About 60 cities, particularly mainland China’s tier 2 and tier 3 towns, had rolled out supportive measures as early as late 2019 to attract homebuyers, Zhang added. Hohhot, the capital of China’s autonomous Inner Mongolia region, for example, said on April 18 that all graduates from full-time universities in the past three years could purchase homes in the city at half prices.

Some analysts, however, see Beijing’s strong stance on not using the property sector to stimulate economic growth, and an unfolding global recession, as headwinds.

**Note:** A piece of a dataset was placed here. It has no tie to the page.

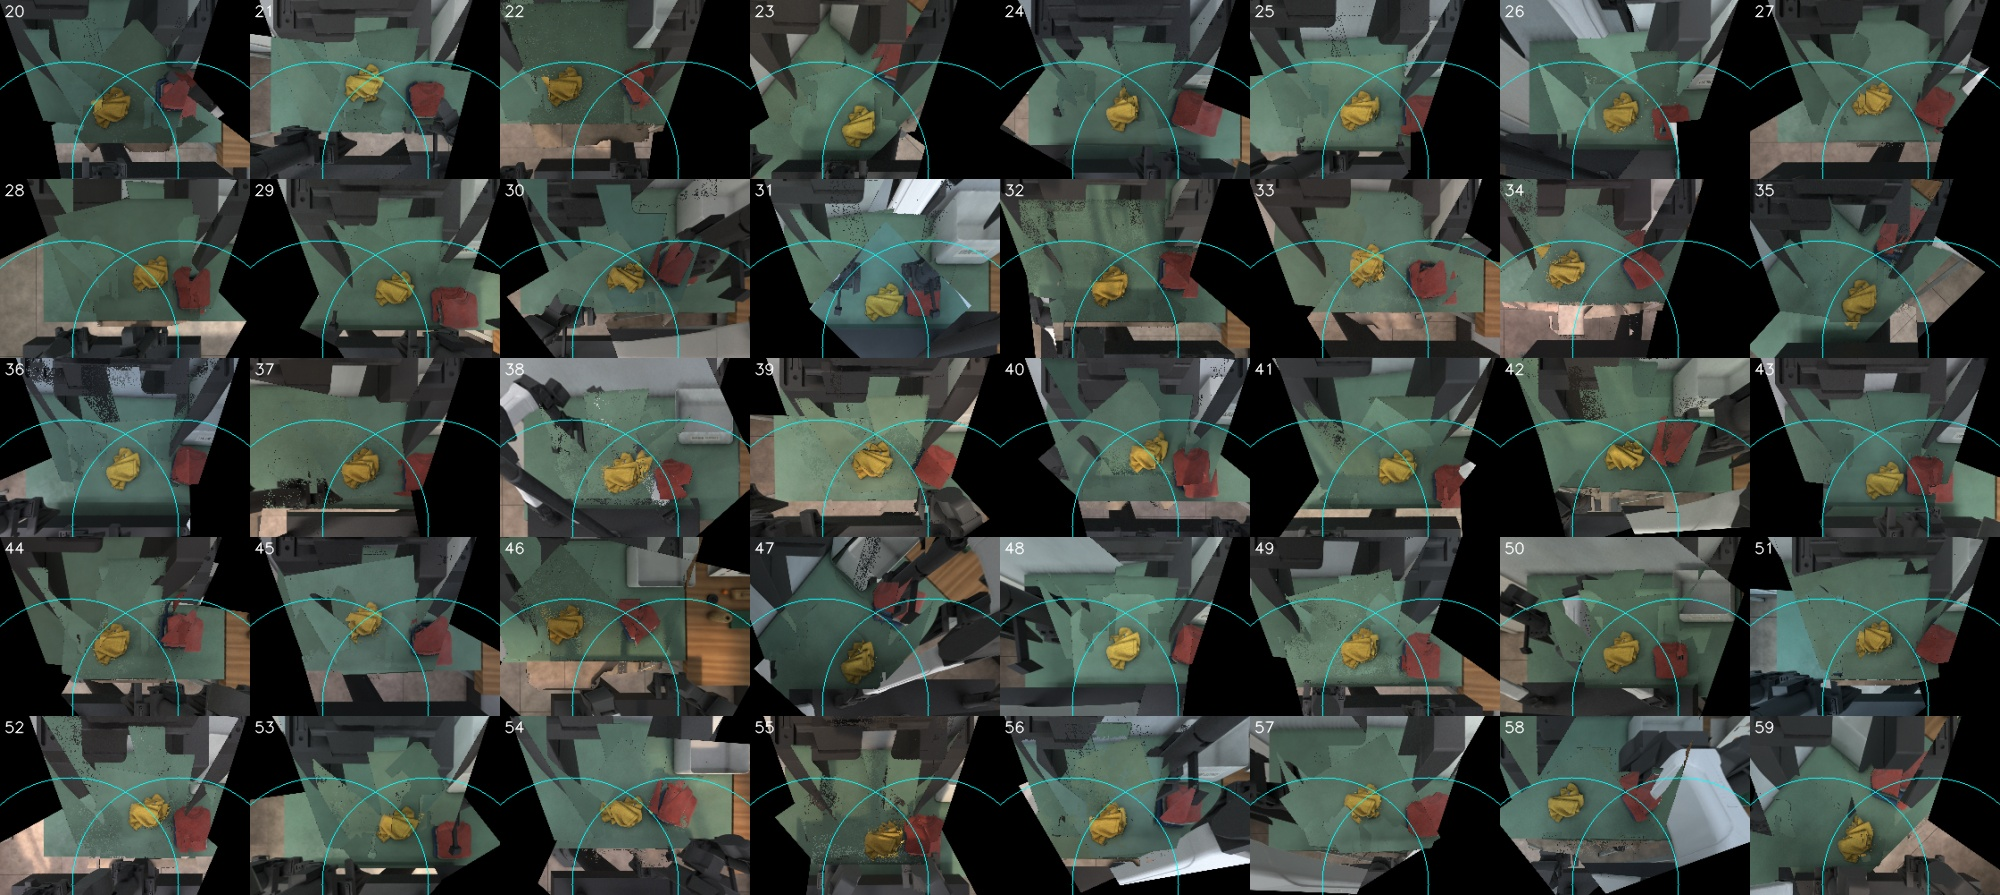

“The rebound in sales is fragile. Demand remains highly dependent on consumer [and investor] confidence, which is not a sure thing given the global economic downturn. For now, we maintain our base case view, which is that national contracted sales will drop 5 per cent to 10 per cent in 2020,” said Christopher Yip, senior director at S&P Global Ratings.

In the summary of a Politburo meeting chaired by President Xi Jinping on April 17, a line about the property market highlighted once again that “houses are for people to live in, not to speculate on”.